Polêmico, ele diz não acreditar que a presidente Dilma Rousseff tenha tido torturada durante o período em que ficou presa pela ditadura. É importante ressaltar que o Estado brasileiro reconheceu que Dilma foi torturada, indenizando-a em 2002 pelas atrocidades sofridas na cadeia. Em 2001, Dilma relatou, com detalhes, ao Conselho Estadual de Direitos Humanos de Minas Gerais, criado para indenizar presos políticos torturados no estado, os socos e choques que sofreu por seus torturadores. Foi também dela a iniciativa de instaurar a Comissão da Verdade, que apurou violações aos direitos humanos cometidas entre 1946 e 1988, período que inclui a ditadura militar.

O que chamou sua atenção nas vidas dos presidentes?
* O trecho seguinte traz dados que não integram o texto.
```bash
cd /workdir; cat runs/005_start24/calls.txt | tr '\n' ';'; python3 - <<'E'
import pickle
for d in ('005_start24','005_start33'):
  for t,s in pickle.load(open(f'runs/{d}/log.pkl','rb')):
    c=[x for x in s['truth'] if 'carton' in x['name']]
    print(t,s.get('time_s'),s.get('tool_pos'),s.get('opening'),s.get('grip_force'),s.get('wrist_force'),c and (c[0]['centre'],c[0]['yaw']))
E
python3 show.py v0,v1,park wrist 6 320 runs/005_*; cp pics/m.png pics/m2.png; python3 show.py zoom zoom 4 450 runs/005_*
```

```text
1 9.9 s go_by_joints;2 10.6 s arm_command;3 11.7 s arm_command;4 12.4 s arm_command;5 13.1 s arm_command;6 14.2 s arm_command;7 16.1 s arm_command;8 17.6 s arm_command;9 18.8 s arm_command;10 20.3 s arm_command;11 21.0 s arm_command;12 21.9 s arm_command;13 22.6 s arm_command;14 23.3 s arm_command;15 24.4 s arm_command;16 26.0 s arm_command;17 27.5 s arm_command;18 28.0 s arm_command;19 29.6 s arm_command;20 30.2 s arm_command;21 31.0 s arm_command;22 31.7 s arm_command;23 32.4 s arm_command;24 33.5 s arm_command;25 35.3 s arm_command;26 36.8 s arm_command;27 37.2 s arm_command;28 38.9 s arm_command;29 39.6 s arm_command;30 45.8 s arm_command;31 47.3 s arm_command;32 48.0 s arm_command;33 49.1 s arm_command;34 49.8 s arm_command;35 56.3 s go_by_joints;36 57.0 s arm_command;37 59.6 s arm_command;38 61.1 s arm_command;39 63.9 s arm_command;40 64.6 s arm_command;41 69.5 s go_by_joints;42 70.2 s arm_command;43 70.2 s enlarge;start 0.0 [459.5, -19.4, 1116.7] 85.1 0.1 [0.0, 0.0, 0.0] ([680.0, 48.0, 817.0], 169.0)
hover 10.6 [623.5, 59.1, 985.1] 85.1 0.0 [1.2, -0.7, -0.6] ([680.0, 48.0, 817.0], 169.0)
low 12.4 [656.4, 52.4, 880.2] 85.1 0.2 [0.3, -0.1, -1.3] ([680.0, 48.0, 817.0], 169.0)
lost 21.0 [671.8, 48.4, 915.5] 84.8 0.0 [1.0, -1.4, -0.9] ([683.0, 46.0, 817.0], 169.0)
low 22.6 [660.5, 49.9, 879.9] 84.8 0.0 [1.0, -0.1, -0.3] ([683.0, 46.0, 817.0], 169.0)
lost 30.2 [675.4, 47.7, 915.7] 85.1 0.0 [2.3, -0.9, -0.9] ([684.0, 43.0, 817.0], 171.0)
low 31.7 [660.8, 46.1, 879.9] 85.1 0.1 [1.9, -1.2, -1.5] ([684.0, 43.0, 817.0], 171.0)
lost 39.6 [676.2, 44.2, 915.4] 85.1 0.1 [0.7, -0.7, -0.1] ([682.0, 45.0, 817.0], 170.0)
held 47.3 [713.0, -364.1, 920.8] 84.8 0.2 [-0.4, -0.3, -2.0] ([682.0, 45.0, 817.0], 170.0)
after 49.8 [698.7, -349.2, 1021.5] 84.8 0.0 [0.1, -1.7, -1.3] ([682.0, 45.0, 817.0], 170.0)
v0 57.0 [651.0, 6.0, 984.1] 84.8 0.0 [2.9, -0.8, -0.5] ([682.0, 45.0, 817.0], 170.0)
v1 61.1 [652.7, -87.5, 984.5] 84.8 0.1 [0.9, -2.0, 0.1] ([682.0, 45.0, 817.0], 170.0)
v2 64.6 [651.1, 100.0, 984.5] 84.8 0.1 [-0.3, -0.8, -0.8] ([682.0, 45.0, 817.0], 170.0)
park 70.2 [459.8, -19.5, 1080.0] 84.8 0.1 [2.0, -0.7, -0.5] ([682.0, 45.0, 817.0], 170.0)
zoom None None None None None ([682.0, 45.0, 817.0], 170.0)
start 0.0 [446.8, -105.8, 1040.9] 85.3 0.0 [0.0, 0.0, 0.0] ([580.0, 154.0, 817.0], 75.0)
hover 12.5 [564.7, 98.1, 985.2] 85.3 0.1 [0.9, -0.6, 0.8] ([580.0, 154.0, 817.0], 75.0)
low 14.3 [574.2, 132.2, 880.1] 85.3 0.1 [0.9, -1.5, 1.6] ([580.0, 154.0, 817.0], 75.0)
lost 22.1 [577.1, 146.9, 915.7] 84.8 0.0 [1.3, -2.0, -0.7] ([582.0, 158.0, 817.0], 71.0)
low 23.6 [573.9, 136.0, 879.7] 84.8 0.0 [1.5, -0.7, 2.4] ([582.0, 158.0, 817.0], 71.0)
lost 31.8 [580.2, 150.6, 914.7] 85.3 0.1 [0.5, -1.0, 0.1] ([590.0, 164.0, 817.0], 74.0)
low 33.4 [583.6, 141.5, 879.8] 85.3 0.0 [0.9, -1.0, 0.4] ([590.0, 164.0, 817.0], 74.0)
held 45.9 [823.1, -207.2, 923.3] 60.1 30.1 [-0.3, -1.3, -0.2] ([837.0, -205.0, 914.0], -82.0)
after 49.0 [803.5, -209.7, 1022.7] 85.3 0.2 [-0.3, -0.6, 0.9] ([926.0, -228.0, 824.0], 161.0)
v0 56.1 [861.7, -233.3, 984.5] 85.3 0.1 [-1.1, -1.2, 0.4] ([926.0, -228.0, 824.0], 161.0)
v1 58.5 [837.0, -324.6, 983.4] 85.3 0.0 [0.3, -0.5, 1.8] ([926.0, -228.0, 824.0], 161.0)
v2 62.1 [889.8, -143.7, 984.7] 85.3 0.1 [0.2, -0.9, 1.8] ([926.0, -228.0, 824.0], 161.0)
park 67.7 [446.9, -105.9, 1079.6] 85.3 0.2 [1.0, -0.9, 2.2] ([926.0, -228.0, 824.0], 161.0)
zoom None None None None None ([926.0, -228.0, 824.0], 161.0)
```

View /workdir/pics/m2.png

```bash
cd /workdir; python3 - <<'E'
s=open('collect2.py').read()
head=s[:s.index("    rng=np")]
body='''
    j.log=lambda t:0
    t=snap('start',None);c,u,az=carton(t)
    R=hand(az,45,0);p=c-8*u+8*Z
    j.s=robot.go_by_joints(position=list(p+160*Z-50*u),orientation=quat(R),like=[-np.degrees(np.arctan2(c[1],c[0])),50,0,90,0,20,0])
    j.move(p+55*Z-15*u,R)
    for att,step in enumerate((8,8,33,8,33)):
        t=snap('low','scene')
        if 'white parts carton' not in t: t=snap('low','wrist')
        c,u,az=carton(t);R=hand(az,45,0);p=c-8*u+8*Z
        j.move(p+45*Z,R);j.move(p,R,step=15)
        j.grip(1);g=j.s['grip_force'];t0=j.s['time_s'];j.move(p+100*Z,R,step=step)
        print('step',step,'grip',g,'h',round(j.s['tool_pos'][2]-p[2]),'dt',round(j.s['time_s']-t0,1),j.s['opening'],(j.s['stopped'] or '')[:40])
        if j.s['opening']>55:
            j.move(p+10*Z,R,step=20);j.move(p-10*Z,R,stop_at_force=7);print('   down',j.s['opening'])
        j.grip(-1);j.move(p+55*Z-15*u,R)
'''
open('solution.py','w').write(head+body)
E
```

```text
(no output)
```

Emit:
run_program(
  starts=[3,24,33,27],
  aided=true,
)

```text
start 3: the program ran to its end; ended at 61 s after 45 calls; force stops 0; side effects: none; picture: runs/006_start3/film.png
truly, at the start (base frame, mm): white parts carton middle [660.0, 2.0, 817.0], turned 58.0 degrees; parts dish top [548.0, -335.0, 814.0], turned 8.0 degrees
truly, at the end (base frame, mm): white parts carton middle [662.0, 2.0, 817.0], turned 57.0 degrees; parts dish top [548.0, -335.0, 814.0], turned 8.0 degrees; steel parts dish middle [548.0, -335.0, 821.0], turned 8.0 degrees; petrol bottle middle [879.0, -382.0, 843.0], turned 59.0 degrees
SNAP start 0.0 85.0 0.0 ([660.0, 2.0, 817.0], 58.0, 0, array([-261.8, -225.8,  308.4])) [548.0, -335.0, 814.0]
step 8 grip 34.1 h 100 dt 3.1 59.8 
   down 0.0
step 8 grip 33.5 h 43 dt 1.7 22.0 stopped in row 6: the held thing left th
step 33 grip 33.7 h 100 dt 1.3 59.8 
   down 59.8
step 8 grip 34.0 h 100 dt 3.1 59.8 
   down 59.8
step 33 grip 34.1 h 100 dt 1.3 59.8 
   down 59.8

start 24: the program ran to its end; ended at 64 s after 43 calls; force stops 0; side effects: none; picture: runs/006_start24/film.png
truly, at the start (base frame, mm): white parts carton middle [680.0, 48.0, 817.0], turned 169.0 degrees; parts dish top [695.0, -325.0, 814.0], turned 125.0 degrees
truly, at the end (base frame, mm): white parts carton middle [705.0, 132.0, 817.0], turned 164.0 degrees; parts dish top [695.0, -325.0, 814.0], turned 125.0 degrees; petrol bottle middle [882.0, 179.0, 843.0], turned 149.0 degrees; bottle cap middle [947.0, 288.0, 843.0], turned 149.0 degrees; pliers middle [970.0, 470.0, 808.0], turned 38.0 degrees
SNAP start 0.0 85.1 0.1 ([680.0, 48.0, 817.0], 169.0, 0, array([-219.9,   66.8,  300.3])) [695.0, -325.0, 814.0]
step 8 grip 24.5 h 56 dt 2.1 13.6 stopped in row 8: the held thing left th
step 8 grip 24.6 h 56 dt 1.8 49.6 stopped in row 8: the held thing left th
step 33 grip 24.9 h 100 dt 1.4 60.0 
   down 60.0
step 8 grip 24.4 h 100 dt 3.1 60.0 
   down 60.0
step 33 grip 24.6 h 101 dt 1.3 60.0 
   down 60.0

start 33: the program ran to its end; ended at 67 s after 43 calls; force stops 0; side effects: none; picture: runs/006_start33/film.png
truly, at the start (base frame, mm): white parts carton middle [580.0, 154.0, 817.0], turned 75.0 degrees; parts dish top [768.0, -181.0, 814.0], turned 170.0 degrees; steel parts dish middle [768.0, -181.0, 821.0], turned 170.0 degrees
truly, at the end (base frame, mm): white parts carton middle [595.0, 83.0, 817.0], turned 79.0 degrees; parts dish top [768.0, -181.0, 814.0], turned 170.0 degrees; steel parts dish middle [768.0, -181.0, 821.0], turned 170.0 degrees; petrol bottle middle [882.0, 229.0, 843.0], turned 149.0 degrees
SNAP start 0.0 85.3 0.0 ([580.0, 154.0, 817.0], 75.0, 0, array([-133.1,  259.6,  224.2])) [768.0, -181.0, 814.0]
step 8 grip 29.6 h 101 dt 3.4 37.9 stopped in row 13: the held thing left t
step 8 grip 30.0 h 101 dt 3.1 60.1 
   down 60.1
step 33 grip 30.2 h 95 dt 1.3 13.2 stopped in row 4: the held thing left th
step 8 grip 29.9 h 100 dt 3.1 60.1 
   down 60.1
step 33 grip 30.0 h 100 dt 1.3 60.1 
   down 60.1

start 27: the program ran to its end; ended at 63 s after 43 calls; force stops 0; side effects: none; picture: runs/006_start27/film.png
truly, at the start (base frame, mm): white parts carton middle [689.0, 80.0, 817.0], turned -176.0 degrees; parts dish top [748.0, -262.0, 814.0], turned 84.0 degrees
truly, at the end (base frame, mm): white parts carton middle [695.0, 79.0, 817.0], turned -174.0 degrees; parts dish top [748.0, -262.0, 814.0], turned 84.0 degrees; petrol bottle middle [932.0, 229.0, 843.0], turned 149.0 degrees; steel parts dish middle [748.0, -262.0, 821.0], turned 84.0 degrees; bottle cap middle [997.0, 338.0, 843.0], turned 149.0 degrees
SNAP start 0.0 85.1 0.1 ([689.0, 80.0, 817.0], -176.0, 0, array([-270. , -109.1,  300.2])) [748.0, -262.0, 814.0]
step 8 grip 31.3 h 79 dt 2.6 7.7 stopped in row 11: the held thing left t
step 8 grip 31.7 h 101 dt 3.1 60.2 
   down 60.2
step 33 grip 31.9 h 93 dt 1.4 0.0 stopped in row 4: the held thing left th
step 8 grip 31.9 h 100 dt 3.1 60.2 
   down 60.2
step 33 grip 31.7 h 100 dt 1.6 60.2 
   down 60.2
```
Alguns são completamente loucos, como o Arthur Bernardes, que presidiu o país entre 1922 e 1926. Pouca gente sabe, mas ele criou um verdadeiro campo de concentração no Amapá, para onde mandava os oposicionistas. Muitas pessoas morreram lá e o lugar foi apelidado de inferno verde. Jânio Quadros, aluno mediano, dotado de gênio tempestuoso, arremessou um tinteiro à cabeça de um professor que o admoestou com rispidez. Quando era comandante, Floriano Peixoto obrigou os praças a ficarem horas em posição de sentido sobre um formigueiro, recebendo, imóveis, mordidas furiosas.

E Lula e Dilma?

Lula teve destemperos, muitos provocados por bebida, como o discurso que fez para poucos na embaixada do Brasil em Tóquio, em maio de 2005, em que, depois de algumas doses de uísque, xingou com palavras impublicáveis Nestor Kirchner e Jorge Battle, então presidentes da Argentina e Uruguai. Pesquisei muito e não acredito que a Dilma tenha sido tão torturada como se diz. Ela coloca isso como uma bandeira, mas não encontrei nenhuma prova concreta, a não ser a palavra dela, de que tenha sido torturada. É evidente que ela foi presa, que teve tortura no Brasil, mas não creio que ela tenha passado por isso.

Qualquer tortura, no entanto, não é exatamente um espetáculo com muitas testemunhas. Não acha leviano ou uma postura negacionista fazer uma acusação dessas?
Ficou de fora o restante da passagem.